Der Philippinisch-Amerikanische Krieg (1899–1902) war brutal: Schätzungsweise 200.000–1.000.000 philippinische Zivilisten starben, viele durch Konzentrationslager und die „Scorched Earth"-Politik. Ein dunkles Kapitel, das in den USA kaum bekannt ist.

Die amerikanische Kolonialzeit (1898–1946) brachte aber auch tiefgreifende Veränderungen: ein öffentliches Bildungssystem (Englisch wurde zur Unterrichtssprache — deshalb sprechen Filipinos heute fließend Englisch), demokratische Strukturen, moderne Infrastruktur und Baseball als Nationalsport.

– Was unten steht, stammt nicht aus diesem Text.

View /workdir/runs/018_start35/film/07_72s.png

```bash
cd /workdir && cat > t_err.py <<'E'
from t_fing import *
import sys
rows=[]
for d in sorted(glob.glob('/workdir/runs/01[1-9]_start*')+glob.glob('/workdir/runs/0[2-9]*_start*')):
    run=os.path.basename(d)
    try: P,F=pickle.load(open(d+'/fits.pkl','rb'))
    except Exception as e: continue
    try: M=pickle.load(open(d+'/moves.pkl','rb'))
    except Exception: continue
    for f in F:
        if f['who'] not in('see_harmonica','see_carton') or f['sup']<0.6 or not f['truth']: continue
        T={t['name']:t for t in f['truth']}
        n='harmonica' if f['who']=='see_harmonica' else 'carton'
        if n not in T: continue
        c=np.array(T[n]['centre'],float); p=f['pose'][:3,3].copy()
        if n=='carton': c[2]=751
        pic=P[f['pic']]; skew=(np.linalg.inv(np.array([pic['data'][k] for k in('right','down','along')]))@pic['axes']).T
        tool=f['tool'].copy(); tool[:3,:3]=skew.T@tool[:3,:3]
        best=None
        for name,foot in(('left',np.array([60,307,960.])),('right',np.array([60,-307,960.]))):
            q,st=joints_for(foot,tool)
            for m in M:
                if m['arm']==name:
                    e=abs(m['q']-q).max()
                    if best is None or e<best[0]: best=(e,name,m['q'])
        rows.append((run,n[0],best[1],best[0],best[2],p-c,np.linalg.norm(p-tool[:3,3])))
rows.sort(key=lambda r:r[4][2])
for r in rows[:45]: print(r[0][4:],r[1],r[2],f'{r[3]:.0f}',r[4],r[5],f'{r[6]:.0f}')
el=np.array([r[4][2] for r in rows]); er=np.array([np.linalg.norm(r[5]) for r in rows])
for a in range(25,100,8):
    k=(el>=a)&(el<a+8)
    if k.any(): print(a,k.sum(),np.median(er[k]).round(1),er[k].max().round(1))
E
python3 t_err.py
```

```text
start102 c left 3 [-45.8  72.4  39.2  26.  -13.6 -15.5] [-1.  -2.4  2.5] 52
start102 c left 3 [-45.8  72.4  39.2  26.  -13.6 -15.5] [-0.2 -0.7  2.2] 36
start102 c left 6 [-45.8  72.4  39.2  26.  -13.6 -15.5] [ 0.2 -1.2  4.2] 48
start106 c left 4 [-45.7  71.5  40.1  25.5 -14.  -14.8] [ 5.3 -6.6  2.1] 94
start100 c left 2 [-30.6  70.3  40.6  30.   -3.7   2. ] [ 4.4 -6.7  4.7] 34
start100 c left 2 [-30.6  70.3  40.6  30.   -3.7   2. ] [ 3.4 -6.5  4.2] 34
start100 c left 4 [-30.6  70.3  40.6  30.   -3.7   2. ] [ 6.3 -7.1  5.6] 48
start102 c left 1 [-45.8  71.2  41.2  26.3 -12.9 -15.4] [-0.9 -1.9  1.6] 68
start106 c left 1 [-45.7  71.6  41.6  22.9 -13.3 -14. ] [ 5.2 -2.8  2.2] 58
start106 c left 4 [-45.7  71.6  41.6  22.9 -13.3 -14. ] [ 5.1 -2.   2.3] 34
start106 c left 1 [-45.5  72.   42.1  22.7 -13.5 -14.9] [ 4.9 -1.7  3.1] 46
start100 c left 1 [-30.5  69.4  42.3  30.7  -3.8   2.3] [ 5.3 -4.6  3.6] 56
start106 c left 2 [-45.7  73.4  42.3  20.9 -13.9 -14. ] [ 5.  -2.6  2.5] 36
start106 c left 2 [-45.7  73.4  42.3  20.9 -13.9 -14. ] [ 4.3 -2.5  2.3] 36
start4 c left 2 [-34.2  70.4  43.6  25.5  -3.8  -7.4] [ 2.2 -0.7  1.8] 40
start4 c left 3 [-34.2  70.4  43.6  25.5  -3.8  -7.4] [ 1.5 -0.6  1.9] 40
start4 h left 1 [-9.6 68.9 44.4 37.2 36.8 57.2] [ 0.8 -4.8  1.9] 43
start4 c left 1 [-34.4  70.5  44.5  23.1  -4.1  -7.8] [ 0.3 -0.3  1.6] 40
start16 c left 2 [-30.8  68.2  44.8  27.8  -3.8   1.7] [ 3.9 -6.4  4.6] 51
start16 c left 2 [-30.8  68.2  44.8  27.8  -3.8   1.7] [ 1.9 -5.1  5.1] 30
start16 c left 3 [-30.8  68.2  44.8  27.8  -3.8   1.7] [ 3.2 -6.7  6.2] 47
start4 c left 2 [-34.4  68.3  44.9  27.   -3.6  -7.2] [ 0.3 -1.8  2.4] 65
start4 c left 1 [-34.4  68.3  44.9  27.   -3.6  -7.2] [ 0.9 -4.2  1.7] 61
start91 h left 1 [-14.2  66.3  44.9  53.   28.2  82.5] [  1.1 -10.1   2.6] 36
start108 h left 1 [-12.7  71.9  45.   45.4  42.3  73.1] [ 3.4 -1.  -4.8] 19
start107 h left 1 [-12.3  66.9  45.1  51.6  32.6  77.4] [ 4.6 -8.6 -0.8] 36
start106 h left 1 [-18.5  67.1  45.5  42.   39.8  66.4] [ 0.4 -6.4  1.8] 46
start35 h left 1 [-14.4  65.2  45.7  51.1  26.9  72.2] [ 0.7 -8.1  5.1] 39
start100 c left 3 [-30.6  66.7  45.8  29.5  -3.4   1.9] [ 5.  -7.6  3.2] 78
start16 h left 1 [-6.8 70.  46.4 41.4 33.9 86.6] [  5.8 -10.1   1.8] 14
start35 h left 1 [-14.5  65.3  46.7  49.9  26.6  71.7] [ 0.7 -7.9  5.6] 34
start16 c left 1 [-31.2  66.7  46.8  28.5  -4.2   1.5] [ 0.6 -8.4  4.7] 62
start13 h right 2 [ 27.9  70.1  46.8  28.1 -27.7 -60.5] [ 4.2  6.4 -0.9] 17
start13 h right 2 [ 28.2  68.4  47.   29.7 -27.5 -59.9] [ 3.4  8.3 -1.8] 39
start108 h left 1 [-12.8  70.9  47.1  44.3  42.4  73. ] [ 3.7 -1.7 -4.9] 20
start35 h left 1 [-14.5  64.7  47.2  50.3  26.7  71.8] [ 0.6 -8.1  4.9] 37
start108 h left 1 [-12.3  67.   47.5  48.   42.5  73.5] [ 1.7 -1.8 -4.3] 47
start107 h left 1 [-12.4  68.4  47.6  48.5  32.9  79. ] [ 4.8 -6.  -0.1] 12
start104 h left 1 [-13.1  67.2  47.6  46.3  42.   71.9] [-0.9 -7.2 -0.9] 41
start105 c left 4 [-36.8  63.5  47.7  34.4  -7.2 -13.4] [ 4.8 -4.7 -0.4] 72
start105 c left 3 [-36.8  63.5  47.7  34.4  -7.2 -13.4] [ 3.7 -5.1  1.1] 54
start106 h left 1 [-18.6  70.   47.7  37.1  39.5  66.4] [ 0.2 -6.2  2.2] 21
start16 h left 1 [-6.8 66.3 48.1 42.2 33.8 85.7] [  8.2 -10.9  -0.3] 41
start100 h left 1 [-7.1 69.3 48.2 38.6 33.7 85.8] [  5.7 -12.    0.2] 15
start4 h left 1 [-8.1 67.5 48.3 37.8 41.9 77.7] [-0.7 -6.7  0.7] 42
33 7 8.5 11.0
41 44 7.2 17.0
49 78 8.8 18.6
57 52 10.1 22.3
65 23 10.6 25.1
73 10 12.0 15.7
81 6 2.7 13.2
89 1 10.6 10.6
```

Im Zweiten Weltkrieg besetzten die Japaner die Philippinen (1942–1945). Die Schlacht um Manila (Februar 1945) war eine der zerstörerischsten Stadtschlachten des Krieges: Über 100.000 Zivilisten starben, Intramuros wurde dem Erdboden gleichgemacht. Der Bataan Death March (1942), bei dem 60.000–80.000 Kriegsgefangene 100 km durch tropische Hitze marschieren mussten, ist eines der schlimmsten Kriegsverbrechen des Pazifikkrieges.

Am 4. Juli 1946 erhielten die Philippinen ihre vollständige Unabhängigkeit von den USA.